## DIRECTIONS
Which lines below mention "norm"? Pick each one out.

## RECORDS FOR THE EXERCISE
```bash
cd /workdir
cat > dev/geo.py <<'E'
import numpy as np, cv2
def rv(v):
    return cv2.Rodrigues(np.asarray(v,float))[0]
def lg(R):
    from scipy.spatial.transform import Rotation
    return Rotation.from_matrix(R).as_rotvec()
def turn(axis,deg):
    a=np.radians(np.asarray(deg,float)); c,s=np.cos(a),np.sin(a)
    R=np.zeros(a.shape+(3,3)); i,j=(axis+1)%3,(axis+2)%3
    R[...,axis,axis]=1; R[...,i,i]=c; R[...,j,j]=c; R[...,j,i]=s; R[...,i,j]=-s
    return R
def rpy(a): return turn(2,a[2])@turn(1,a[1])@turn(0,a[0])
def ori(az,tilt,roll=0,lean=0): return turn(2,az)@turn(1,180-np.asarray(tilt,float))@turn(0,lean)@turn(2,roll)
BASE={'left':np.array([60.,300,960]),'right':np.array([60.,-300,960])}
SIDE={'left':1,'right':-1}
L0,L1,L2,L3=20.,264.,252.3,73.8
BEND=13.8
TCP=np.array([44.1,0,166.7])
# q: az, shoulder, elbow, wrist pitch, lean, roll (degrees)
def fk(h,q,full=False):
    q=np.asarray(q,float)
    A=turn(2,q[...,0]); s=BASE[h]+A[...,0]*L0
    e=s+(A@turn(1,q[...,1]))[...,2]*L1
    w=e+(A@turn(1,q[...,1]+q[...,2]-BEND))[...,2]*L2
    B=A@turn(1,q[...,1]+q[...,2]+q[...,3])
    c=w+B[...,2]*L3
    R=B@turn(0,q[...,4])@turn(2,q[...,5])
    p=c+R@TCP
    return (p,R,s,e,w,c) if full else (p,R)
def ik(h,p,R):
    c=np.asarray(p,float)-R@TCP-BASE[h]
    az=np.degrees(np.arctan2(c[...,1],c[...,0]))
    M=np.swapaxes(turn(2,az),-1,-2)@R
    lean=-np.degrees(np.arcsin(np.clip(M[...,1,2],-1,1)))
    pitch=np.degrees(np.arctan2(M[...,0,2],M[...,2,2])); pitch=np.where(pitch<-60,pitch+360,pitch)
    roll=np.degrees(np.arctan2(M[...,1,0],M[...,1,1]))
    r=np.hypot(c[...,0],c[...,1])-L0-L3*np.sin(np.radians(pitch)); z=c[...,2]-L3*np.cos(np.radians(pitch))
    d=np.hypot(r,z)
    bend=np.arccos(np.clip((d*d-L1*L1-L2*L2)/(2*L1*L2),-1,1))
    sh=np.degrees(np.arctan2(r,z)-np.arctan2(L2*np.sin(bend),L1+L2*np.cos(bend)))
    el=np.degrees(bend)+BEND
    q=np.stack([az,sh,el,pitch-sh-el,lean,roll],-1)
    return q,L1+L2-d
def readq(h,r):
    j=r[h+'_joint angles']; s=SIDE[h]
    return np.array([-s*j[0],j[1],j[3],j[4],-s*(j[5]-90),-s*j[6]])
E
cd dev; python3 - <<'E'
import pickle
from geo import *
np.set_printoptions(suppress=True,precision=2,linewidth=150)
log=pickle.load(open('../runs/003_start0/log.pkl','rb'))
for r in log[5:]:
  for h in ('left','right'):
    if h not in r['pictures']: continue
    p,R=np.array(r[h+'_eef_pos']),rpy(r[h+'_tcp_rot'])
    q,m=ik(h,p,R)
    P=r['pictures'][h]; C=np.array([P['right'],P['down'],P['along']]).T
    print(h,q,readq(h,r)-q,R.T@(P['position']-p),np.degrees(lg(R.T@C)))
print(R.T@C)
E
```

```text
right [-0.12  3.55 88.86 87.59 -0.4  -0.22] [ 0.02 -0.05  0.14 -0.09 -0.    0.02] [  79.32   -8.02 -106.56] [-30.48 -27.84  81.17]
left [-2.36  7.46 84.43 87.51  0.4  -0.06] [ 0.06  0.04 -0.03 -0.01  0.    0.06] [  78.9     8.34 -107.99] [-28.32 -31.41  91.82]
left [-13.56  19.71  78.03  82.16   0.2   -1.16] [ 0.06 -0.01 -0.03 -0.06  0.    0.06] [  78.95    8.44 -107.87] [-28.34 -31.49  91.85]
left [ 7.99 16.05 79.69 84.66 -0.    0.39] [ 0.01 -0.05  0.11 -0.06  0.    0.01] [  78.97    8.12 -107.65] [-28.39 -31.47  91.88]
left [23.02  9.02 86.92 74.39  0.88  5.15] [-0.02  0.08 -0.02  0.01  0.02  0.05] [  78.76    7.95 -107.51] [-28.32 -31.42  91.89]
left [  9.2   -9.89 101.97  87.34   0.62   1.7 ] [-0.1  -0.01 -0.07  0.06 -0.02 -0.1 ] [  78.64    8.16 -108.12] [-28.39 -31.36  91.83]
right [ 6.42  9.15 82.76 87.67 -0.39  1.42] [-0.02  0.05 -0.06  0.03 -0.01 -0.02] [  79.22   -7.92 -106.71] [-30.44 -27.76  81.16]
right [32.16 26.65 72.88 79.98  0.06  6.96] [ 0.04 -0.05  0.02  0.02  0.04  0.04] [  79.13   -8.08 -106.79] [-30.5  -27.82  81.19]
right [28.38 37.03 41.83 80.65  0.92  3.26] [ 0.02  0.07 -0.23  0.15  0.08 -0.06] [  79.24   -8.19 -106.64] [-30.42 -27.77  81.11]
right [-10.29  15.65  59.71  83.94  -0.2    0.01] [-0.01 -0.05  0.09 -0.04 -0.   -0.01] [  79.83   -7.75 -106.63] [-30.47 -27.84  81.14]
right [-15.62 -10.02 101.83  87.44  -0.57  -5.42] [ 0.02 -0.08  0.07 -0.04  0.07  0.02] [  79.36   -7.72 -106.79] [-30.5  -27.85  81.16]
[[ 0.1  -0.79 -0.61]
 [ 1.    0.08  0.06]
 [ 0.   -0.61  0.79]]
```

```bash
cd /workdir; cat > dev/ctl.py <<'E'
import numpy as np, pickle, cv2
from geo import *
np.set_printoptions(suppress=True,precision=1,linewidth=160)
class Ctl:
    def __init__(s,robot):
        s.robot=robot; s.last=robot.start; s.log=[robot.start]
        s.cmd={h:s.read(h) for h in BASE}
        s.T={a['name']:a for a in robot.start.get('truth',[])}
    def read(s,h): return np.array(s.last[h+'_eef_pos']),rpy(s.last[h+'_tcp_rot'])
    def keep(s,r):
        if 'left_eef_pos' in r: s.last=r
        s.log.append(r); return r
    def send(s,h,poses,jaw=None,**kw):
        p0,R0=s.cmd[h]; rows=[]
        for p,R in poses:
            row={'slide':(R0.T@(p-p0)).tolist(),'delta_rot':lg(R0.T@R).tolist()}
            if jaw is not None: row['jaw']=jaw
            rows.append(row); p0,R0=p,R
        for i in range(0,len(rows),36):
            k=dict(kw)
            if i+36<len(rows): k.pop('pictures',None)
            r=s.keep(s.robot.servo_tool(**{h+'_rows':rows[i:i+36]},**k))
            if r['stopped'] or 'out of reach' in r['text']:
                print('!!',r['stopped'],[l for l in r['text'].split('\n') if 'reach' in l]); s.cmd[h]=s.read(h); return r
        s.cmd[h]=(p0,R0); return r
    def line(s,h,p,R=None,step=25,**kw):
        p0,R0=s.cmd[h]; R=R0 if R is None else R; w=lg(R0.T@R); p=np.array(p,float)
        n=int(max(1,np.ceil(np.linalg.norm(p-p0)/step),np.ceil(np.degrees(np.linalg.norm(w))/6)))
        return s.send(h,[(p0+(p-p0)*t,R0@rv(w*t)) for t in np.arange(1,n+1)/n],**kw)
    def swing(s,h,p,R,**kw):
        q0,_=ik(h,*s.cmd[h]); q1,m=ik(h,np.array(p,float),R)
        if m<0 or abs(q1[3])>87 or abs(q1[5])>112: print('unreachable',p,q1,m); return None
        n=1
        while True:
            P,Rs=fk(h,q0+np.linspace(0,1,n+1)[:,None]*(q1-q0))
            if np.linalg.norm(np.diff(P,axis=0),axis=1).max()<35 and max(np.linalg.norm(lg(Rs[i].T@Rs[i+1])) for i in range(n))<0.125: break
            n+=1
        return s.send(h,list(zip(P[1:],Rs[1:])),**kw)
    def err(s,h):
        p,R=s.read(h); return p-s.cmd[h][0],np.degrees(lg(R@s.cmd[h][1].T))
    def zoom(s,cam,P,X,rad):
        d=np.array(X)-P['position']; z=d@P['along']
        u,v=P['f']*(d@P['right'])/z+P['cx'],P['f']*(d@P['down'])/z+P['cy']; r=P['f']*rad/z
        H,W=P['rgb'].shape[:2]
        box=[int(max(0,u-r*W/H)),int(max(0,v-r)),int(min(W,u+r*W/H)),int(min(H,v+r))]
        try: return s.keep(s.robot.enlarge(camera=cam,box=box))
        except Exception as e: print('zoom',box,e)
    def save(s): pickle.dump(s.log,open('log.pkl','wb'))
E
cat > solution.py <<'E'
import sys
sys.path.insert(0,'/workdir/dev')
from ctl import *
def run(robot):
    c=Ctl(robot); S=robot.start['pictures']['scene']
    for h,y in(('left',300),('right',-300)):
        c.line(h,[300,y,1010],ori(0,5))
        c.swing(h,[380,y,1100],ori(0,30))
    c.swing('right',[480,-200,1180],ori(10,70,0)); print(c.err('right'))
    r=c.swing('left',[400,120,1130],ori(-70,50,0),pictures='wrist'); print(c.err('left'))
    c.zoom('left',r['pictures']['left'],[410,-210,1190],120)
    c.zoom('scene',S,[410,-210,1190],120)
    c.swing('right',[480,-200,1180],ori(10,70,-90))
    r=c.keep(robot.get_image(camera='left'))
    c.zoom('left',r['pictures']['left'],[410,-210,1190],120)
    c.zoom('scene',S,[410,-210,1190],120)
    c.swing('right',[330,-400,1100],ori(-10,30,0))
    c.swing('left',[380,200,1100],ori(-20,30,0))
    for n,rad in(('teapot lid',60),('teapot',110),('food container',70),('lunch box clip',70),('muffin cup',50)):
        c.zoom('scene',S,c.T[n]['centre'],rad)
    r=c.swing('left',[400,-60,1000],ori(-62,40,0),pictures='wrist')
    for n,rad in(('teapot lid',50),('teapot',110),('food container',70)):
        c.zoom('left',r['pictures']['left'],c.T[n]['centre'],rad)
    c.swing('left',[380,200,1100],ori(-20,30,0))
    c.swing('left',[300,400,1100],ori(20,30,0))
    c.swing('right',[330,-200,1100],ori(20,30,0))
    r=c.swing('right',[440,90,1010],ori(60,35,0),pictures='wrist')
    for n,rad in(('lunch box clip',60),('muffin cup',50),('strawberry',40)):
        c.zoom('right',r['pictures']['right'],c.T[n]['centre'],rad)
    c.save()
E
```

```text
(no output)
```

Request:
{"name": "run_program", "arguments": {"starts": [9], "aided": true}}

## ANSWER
        n=int(max(1,np.ceil(np.linalg.norm(p-p0)/step),np.ceil(np.degrees(np.linalg.norm(w))/6)))
            if np.linalg.norm(np.diff(P,axis=0),axis=1).max()<35 and max(np.linalg.norm(lg(Rs[i].T@Rs[i+1])) for i in range(n))<0.125: break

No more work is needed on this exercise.